Check with your child’s Endocrinologist, if you are uncertain about doses, especially if this is your first time dealing with an illness.

5. Medicine

Keep an eye on their temperature and make sure you have the right medication if needed. Some fever-reducing medication can increase your child’s blood glucose. Try to choose one that is sugar-free. If you are unable to find one, then just dose for the medicine.

6. Keep At Home

It’s important to keep on hand food and drinks your child likes that he/she can usually eat or drink when sick. This will help make them feel better faster!

Some of these items are:

  • Gatorade (regular and sugar-free)
  • Juices (regular and sugar-free)
  • Soda (regular and diet)
  • Soda Crackers
  • Jello (regular and sugar-free)
  • Soup
  • Cookies

7. Seek Medical Attention

If you notice any dramatic changes in your child’s symptoms, is very lethargic, please seek medical attention immediately.

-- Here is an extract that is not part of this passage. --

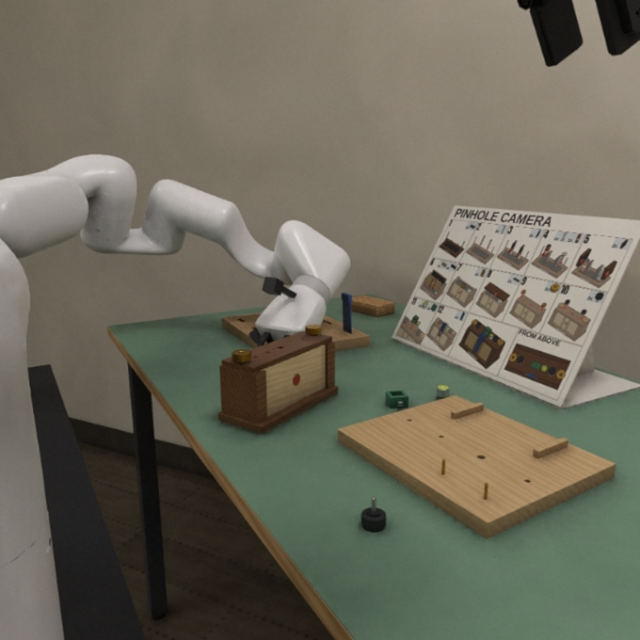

It is important for your child to be treated as soon as possible so that their physical health does not worsen.

ill girl holding a mug covered with a blanket

As a parent of a diabetic child, it is important to be aware of the sick day rules and best practices as recommended by your child’s doctor. This will help you keep them safe and healthy while they are recovering from an illness. By following these tips, you can rest assured that you are doing everything possible to make sure your child stays on track with their diabetes management plan.